In the 1990s, Nemtsov was a political star of post-Soviet Russia’s “young reformers.” He became deputy prime minister and was, for a while, seen as possible presidential material – but it was Putin who succeeded former president Boris Yeltsin in 2000. Nemtsov publicly supported the choice, but he grew increasingly critical as Putin rolled back civil liberties and was eventually pushed to the margins of Russian political life. Nemstov led massive street rallies in protest of the 2011 parliamentary election results and wrote reports on official corruption. He also was arrested several times as the Kremlin cracked down on opposition rallies. In Feb. 2015, just hours after urging the public to join a march against Russia’s military involvement in Ukraine, Nemtsov was shot four times in the back by an unknown assailant within view of the Kremlin.
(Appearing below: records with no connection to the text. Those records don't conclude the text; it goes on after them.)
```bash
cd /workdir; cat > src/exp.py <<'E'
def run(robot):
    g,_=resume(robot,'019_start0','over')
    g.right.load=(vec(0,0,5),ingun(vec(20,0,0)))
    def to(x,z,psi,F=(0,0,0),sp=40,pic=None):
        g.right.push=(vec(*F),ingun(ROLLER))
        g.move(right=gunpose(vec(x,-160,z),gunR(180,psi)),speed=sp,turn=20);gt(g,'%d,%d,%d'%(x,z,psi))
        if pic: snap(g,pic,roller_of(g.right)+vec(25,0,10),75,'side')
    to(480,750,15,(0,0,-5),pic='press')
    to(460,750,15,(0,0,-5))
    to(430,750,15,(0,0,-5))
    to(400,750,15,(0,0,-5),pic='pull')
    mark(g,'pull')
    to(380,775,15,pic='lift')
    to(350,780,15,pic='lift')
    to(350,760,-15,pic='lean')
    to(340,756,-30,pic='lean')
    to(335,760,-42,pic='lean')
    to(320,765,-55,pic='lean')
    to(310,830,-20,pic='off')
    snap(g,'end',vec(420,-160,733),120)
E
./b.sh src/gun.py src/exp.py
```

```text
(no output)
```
Putin took “personal control” of the investigation into Nemtsov’s murder, but the killer remains at large.




The man who killed four people was under surveillance before the attacks in London:

British born, his birth name was Adrian Elms, dropping it for the Islamic name Khalid Masood when he converted.

Police believe that conversion happened in prison where he spent time for violent offences after his first run in with the law that resulted in a conviction in 1983, and his last conviction believed to have been in 2003.

Masood faced charges and convictions for weapons charges, disturbing the peace, assault and causing grievous bodily harm.

This was a man that was well known to police, and at one point, he was also on the radar of MI5 as a “peripheral” figure in a terrorism investigation.

And he was not monitored any further.

Oops.




Indonesian police use tear gas on thugs who threatened to destroy a Catholic church:

Indonesian police fired tear gas on Friday to disperse hard-line Muslims protesting against the construction of a Catholic church in a satellite city of the capital, Jakarta.

Several hundred protesters from a group called Forum for Bekasi Muslim Friendship staged a rowdy demonstration in front of the Santa Clara church in Kaliabang, a neighborhood of Bekasi city, after Friday prayers.

Witnesses said police fired tear gas as the protesters tried to force their way into the church, which has been under construction since November. Some also threw rocks and bottles into the site.

Raymundus Sianipar, a Catholic priest, said police asked him to leave the area for safety reasons.

That church is Islamophobic simply by being there.




The struggles of the Chinese faithful:

Freedom House’s investigators have concluded that controls over religion in China have been increasing since 2012, seeping into new areas of daily life and triggering growing resistance from believers. At least 100 million people — nearly one-third of estimated believers in China — belong to four religious groups facing high levels of persecution: Protestant Christians, Tibetan Buddhists, Uighur Muslims and Falun Gong.

China is Trudeau's favourite country.




Thanks to the struggles of previous immigrants, those sneaking in will not feel any crushing defeat:

Despite our treasured national mythos as a promised land of wealth and opportunity, our history is littered with tales of people crying or screaming with anguish after taking their first steps in the True North.



All systems go for the Keystone Pipeline:

U.S. President Donald Trump's administration approved TransCanada Corp's Keystone XL pipeline on Friday, cheering the oil industry and angering environmentalists even as further hurdles for the controversial project loom.

The approval reverses a decision by former President Barack Obama to reject the project, but the company still needs to win financing, acquire local permits, and fend off likely legal challenges for the pipeline to be built.



What that means for Canada:
 

Most of the employee compensation benefits from Keystone XL would be concentrated in Alberta. But other provinces would also see an uptick in activity. A report in July 2012 by the Canadian Energy Research Institute (CERI) found that worker compensation in Ontario—mostly in its manufacturing sector—would rise nearly $10.68 billion between 2011 and 2035 if the project goes ahead.

Kathleen Wynne will find a way to stymy this. Guaranteed.




And now, filthy damn Islamophobic spinach.